12. Sample is then applied to Mono-Q column (Pharmacia) and eluted with a linear gradient using the same buffers as above.
13. Fractions of interest are again washed and concentrated with the Centricon units and either lyophilized or stored at -70 C to prevent degradation of the proteins.

Solubilization Of Outer Membrane D₂ Protein

As per Protocol #2 but the pellets are solubilized in this series of solutions:

Step 2: 1. 1% Zwit. 3-14 in 20mM MOPS pH 7.5

Step 4: 2. 1% Zwit. 3-14 in 20mM MOPS pH 7.5

Step 6: 3. 1% Zwitt 3-14: in 20mM MOPS pH 7.5, 10mM EDTA, 0.1 m NaCl:

Step 8: 4. dH₂O

Lipid A is prepared using a modification of the method of Rietschel et al (1977).

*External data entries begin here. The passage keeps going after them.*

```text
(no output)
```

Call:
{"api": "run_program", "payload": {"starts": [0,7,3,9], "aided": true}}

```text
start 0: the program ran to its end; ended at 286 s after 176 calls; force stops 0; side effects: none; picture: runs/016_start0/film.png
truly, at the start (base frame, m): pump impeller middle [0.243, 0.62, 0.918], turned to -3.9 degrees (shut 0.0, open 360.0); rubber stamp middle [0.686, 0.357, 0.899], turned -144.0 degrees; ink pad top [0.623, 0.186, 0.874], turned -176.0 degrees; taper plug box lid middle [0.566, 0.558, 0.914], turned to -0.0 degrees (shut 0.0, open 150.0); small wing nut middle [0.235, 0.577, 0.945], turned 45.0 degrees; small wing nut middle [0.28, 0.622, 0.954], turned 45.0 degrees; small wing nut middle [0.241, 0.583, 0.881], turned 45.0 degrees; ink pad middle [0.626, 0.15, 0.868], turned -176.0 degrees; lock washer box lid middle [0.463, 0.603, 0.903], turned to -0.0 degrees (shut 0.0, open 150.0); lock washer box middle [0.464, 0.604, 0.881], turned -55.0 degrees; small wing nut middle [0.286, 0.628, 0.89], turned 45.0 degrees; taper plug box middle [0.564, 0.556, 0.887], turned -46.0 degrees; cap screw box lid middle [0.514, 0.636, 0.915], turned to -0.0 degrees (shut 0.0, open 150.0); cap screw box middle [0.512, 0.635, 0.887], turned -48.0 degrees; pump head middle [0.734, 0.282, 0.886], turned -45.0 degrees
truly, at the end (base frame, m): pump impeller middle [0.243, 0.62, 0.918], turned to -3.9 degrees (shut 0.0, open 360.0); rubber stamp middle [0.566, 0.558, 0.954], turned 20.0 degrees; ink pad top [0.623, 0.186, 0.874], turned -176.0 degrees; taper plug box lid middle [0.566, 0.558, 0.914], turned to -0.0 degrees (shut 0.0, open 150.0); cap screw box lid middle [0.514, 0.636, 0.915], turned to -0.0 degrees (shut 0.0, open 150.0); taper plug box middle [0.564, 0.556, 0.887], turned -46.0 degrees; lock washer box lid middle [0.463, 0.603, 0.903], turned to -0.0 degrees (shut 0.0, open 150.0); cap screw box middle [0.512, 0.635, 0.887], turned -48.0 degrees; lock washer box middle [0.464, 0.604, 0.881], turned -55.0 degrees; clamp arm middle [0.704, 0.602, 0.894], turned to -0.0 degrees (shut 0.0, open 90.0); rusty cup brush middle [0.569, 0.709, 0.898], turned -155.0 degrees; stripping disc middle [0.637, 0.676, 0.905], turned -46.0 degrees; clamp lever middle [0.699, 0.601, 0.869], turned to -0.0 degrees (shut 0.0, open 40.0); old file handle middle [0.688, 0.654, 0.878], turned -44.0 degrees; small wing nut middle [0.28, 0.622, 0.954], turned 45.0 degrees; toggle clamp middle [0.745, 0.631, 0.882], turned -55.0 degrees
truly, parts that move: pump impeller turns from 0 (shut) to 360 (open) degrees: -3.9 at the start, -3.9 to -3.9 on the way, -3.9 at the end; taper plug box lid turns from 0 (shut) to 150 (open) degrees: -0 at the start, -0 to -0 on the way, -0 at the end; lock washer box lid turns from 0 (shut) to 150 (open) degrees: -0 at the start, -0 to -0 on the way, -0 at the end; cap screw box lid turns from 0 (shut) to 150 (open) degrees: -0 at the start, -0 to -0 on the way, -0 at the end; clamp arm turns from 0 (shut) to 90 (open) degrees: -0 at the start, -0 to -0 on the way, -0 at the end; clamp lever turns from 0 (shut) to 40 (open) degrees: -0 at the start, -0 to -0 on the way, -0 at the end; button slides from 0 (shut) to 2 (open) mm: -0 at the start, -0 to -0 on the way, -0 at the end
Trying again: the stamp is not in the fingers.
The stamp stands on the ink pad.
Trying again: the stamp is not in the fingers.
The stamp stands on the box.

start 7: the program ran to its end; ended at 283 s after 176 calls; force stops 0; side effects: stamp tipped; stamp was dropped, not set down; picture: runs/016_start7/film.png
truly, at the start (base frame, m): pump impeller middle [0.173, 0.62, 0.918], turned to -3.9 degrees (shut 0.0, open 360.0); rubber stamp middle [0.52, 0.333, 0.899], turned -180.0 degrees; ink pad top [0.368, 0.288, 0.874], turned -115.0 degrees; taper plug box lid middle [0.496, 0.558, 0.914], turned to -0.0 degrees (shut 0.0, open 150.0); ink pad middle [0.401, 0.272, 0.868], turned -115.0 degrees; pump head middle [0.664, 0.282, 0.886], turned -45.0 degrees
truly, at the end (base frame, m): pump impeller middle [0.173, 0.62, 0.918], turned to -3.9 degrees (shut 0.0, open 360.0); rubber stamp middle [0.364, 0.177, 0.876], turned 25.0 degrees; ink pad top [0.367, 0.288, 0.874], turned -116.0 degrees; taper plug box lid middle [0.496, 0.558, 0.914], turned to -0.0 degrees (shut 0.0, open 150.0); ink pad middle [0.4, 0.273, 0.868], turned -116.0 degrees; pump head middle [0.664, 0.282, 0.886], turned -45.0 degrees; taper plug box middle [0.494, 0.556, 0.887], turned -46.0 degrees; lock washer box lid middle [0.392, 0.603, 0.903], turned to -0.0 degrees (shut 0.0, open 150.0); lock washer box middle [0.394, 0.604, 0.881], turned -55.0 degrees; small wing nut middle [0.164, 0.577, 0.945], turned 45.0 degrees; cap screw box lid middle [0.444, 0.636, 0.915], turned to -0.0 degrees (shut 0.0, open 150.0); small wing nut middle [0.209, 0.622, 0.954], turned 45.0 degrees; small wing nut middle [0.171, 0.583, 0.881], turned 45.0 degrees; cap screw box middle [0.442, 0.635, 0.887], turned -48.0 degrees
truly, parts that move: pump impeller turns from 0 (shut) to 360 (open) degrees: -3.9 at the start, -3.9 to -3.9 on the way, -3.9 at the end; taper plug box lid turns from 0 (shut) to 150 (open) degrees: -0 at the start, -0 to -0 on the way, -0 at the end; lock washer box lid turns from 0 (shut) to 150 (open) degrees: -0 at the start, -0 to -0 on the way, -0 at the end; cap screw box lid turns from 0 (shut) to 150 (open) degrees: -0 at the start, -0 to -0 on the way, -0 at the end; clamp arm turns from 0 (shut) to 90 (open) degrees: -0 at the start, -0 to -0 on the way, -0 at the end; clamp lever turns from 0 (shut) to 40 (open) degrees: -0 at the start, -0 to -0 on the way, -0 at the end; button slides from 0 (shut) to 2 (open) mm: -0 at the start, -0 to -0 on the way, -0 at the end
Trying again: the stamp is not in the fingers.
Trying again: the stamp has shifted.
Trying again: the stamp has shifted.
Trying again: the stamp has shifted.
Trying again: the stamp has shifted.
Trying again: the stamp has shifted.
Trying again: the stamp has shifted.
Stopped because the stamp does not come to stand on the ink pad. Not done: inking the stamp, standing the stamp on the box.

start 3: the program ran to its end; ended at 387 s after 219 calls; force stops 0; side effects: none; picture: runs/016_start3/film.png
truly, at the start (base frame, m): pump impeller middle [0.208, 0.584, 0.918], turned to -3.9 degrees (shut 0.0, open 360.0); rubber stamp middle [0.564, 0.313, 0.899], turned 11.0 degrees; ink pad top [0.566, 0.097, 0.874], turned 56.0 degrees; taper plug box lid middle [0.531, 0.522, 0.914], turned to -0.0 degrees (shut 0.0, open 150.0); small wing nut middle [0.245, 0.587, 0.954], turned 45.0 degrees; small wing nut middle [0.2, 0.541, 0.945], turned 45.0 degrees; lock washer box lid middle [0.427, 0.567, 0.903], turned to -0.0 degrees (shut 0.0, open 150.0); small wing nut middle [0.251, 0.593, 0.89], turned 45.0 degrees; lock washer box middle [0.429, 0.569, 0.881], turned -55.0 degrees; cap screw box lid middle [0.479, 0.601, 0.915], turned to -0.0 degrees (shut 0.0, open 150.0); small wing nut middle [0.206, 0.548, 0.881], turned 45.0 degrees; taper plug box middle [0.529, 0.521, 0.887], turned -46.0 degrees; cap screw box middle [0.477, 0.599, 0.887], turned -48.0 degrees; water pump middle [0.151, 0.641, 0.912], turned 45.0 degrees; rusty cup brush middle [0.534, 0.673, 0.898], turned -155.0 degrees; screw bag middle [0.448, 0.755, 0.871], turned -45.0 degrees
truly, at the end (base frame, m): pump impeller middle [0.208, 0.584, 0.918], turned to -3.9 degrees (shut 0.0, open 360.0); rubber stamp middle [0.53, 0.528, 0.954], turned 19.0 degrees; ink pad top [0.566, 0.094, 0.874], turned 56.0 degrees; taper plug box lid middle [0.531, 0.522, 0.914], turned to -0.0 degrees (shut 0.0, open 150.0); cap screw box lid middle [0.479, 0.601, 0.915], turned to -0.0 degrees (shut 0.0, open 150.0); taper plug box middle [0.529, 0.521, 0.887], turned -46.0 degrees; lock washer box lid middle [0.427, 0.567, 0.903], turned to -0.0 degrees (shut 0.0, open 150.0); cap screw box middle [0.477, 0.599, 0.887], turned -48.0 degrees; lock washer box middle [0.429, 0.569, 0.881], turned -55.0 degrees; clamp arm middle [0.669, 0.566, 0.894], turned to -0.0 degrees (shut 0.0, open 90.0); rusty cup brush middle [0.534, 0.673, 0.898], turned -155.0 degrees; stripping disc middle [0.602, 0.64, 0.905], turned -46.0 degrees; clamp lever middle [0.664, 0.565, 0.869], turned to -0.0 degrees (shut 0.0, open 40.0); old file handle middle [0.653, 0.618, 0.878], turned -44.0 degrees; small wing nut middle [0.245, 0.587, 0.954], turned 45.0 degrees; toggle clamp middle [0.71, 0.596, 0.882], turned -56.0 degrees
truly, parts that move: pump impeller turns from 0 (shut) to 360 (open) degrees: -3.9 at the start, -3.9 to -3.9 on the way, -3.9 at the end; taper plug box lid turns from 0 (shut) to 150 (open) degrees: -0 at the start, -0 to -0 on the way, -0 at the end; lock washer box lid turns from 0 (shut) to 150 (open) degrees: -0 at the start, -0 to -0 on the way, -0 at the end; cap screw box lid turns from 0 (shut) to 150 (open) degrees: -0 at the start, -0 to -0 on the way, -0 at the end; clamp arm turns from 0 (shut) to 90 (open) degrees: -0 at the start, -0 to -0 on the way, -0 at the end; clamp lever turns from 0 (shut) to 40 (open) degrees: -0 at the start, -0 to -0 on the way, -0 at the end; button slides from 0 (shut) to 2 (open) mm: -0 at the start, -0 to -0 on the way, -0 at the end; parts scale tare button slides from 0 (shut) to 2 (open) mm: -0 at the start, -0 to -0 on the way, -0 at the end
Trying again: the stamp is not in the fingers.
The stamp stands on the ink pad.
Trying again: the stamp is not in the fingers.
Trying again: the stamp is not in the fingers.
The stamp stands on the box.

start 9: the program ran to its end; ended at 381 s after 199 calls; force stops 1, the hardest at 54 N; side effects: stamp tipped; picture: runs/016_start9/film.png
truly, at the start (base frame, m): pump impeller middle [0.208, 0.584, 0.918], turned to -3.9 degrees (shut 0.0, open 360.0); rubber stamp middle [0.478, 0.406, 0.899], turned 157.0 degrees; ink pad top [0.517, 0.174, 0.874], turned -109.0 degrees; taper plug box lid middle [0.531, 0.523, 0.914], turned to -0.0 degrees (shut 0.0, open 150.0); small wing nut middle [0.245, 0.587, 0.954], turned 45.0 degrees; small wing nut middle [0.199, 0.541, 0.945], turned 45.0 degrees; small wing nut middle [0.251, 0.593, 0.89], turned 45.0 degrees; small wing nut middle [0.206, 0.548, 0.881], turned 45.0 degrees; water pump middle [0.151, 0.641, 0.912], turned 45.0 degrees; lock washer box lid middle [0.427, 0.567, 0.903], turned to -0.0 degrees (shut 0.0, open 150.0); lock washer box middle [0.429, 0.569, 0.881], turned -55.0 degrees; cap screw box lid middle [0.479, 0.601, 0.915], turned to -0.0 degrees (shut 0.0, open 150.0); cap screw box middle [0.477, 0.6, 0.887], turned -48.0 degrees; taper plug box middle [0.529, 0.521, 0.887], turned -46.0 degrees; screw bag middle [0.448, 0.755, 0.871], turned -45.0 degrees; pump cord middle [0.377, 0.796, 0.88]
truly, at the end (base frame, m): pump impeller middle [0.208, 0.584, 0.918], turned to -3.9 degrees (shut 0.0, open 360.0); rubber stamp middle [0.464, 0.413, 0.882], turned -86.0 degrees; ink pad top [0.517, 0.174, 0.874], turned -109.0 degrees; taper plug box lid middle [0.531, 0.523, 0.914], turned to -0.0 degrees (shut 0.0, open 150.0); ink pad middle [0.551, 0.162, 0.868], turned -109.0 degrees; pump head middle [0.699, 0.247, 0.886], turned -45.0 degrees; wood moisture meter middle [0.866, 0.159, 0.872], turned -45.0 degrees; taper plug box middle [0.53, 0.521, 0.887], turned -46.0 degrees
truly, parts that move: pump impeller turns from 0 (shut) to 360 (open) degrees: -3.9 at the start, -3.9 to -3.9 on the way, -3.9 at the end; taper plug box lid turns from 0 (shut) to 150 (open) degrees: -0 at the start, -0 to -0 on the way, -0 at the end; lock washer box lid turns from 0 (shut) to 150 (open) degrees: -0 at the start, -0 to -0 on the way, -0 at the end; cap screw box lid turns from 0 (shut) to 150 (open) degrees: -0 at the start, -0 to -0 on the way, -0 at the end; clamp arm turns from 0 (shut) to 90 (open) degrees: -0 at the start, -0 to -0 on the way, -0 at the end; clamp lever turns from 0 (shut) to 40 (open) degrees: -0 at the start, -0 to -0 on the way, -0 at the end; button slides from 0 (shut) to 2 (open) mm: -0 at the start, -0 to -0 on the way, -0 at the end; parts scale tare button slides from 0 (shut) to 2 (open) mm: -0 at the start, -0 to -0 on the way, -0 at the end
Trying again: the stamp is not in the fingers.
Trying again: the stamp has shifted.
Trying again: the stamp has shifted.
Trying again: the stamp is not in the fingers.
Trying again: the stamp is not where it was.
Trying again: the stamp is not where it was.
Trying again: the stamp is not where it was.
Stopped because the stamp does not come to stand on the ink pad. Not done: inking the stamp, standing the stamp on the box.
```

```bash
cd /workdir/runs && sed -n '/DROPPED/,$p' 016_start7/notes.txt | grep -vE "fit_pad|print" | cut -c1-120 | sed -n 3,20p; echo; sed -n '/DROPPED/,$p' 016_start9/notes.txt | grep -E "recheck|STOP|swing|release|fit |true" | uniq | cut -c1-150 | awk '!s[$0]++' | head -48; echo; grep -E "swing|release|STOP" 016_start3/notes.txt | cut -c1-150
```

Equimolar amounts (standardized for KDO content) of lyophilized LPS is resuspended in 15ml in 50mM sodium acetate buffer, pH 3.0. The buffer is at pH 3.0 in an attempt to lessen the chance of removing labile phosphate groups from Lipid A.The resuspended LPS is heated at 100^oC for 90 minutes, then frozen and thawed four times to promote aggregation of Lipid A.

Samples are centrifuged in thick-walled glass tubes at 9500 rpm for 5 minutes, washed once with sodium acetate buffer and washed twice more with deionized water to remove sodium acetate prior to lyophilization.

Samples are resuspended in distilled H₂O and assayed for the loss of KDO content to ensure the complete removal of LPS carbohydrate from Lipid A.